EDIT As Jyrki Lahtonen pointed out, this is not quite correct. It can be salvaged along the same lines though.

All non-tangent lines through the rational point intersect the quadric in exactly one other point, giving a bijection between points not in the tangent plane and $\mathbb A^2(\mathbb F_{13})$. I had erroneously assumed that the points in the tangent plane formed a rational curve, but in fact it is degenerate.

For different $c$ the number of solutions is different. The case of $c = 0$ is discussed in the preceding. By linear changes of coordinates all cases where $c\ne 0$ is a square are equivalent, as are the cases where $c$ is not a square. It is immediately seen that both cases occur equally often (6 each).

The two possiblilities are two intersecting (projective) lines, or the single point, giving either 1 or 27 additional points. Subtracting the 14 points at infinity gives a total of $169 \pm 13$, and that should depend on $c$ being a square or not. I'll get back later to fill in the detail, but I got to run now.

Note that applying the results in the links by Jyrki Lahtonen the answer follows as well.

Answer 2

You ought to be able to do this systematically.

The cubes modulo $13$ are $0,\pm 1, \pm 5$ - since $13-1=12$ there are just $12/3=4$ non-zero cubes, each with three cube roots. We also have $0^3=0$.

Note that $-1$ is a quadratic residue modulo $13$ so we can solve $y_4^2=-4x_4^2$ for any $x_4$.

We can rearrange the equation to be $$y_1^2+2y_2^2+y_4^2=3y_3^3=0, \pm 3,\pm 2$$

The squares modulo $13$ are $0,\pm 1, \pm 3,\pm 4$ so you have $$\{0,\pm 1,\pm 3,\pm 4\}+\{0,\pm 2,\pm 6, \pm 5\}+\{0,\pm 1,\pm 3,\pm 4\}=\{0,\pm 2\ , \pm 3\}$$

Each non-zero square has two square roots. Each non-zero cube has three cube roots. If $y_4\neq 0$ there are two possible values for $x_4$.

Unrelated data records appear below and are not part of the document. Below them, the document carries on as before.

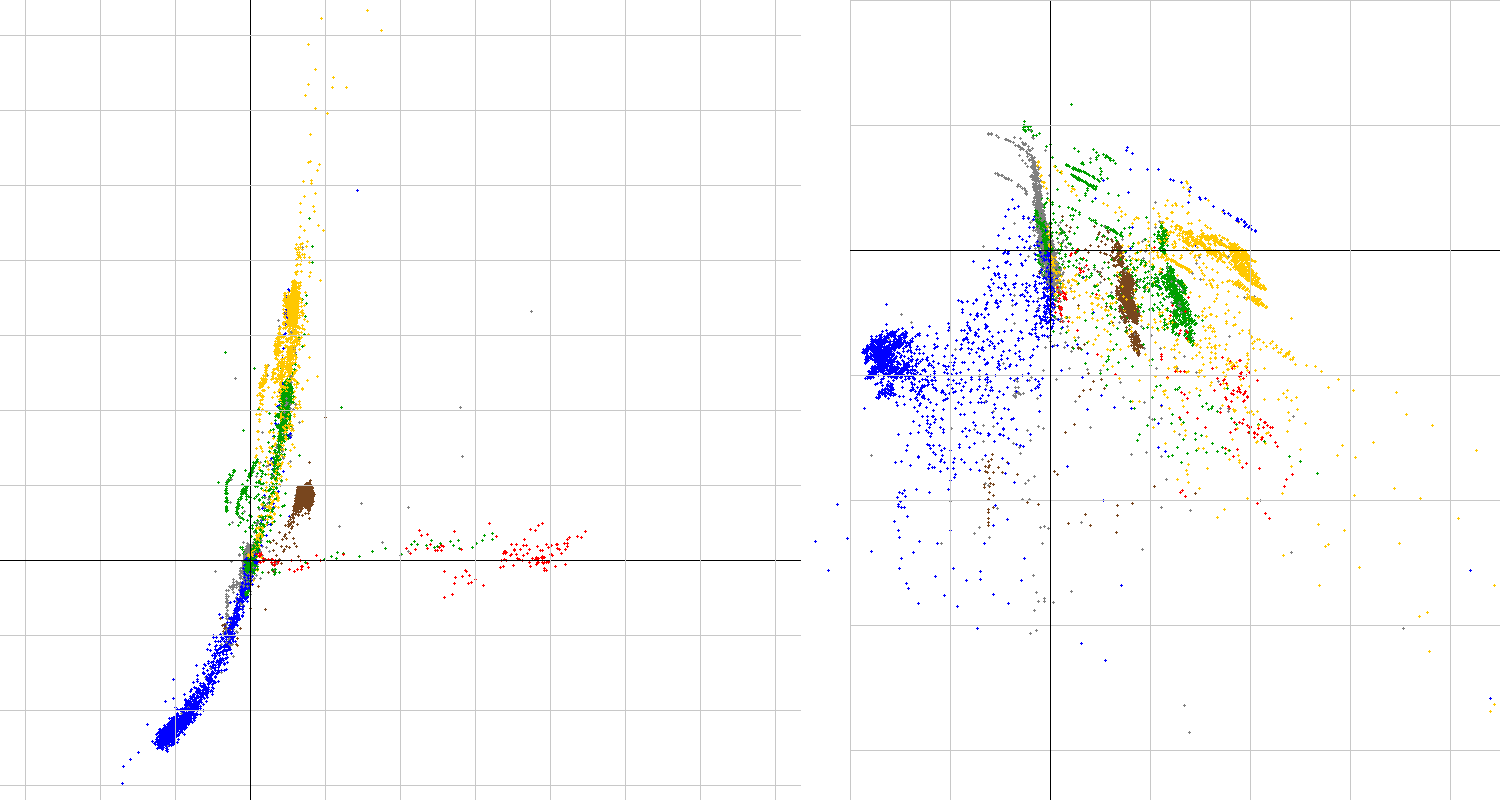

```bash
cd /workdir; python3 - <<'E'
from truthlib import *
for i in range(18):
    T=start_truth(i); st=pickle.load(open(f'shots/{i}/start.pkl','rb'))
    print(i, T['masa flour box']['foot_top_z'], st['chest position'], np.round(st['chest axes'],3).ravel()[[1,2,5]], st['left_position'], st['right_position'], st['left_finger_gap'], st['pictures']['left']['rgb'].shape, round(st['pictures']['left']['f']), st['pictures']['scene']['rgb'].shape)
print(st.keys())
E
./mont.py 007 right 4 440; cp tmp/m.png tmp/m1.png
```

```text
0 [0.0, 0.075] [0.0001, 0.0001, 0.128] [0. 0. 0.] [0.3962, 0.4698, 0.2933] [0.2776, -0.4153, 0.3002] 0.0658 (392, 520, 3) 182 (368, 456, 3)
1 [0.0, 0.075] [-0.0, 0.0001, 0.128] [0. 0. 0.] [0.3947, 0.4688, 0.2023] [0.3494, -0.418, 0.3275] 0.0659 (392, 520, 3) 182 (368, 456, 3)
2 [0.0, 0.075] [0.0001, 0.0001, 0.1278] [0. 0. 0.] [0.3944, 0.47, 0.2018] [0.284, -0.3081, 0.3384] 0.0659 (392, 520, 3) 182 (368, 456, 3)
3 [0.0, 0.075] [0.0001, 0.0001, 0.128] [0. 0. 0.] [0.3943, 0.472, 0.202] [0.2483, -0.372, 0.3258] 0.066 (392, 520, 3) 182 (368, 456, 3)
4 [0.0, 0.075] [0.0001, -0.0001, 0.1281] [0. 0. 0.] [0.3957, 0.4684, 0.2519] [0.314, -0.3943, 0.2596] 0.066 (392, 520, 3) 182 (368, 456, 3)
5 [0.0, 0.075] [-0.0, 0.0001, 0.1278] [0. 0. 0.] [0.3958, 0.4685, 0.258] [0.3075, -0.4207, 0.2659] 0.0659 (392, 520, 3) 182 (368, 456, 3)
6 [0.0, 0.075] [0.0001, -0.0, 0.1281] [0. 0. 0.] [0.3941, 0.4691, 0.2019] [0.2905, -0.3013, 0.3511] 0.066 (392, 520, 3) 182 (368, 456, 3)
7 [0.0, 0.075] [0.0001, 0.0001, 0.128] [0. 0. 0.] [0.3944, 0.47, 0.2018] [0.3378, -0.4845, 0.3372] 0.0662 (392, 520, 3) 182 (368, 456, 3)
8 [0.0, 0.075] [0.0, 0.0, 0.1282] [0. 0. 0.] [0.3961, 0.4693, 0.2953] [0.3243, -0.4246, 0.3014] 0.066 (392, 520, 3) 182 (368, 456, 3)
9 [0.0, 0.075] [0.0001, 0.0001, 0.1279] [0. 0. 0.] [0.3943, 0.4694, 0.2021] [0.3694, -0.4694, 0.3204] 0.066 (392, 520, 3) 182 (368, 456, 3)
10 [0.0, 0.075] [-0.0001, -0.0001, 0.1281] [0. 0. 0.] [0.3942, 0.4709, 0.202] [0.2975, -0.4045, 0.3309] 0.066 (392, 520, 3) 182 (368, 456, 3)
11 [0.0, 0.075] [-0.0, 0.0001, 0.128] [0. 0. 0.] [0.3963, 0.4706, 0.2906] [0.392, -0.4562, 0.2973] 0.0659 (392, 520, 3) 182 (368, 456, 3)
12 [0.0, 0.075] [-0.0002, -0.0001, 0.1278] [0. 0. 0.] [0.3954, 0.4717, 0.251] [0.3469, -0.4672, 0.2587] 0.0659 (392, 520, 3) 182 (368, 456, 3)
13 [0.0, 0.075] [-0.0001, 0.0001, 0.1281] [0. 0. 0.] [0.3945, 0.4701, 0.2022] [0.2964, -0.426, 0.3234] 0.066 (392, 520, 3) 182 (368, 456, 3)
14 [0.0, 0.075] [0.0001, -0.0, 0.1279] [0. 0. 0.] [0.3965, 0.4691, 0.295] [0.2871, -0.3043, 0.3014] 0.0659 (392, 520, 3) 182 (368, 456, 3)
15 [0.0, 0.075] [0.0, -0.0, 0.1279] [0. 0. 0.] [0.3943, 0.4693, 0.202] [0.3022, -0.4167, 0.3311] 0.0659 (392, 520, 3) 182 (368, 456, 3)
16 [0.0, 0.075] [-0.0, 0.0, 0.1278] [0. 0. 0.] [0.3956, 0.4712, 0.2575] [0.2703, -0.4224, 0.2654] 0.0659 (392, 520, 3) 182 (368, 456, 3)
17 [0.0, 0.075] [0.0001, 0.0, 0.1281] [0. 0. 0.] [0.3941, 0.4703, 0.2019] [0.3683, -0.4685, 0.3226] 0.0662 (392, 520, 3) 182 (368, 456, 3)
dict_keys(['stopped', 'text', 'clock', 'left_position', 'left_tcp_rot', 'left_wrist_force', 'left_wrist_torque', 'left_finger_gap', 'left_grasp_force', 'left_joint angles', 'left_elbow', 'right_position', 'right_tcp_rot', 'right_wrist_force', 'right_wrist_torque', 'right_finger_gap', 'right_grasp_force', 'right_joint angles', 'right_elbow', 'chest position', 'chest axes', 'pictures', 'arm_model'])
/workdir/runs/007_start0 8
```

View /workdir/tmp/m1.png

So we have $$0+0+0=0$$$$0+0\pm 3=\pm 3$$ (this gives twelve solutions when signs are chosen and roots are taken) $$0\pm 2+0=\pm 2$$$$0\pm 2\pm 1=\pm 3$$$$0\pm 6\mp3=\pm 3$$$$0\pm 6\mp 4=\pm 2$$

etc

You can reduce the task by exploiting the symmetry between $y_1$ and $y_4$.

Also starting with the cubes gives just three possibilities to consider, so it may probably more efficient to write

$$\{0,\pm 2,\pm 3\}+\{0,\pm 1,\pm 3,\pm 4\}+\{0,\pm 1,\pm 3,\pm 4\}+\{0,\pm 2,\pm 5, \pm 6\}=0$$ and look for solutions $$\pm a\pm b\pm c\pm d=0$$ with $b\le c$ and count a factor of two whenever $b\lt c$

With this you get $$(0,0,0,0); (0\pm 1,\mp 1,0); (0,\pm 1,\pm 1\mp 2);(0,\pm 1, \pm 4,\mp 5); (0,\pm 3, \pm 3, \mp 6); (0,\pm 3,\pm 4, \pm 6);(0,\pm 4,\pm 4, \pm 5)$$ and then other solutions for other choices of $a$.

Listing takes some care, but there are only $30$ choices from the first three brackets which have $b\le c$

Answer 3

Let $Q(x)$ be a form of degree $d$ on $F^n$, and let $k$ be a positive integer. We map bijectively the set $\{(x,y) \in F^{n+1}\ | Q(x) = y^{kd+1}\}$ onto $\{(x,y) \in F^{n+1} \ | Q(x) = y\}$ as follows: if $y= 0$ then $(x,0) \mapsto (x,0)$. If $y\ne 0$ then $(x,y) \mapsto (\frac{x}{y^k}, y)$. We conclude that the set has $q^n$ elements.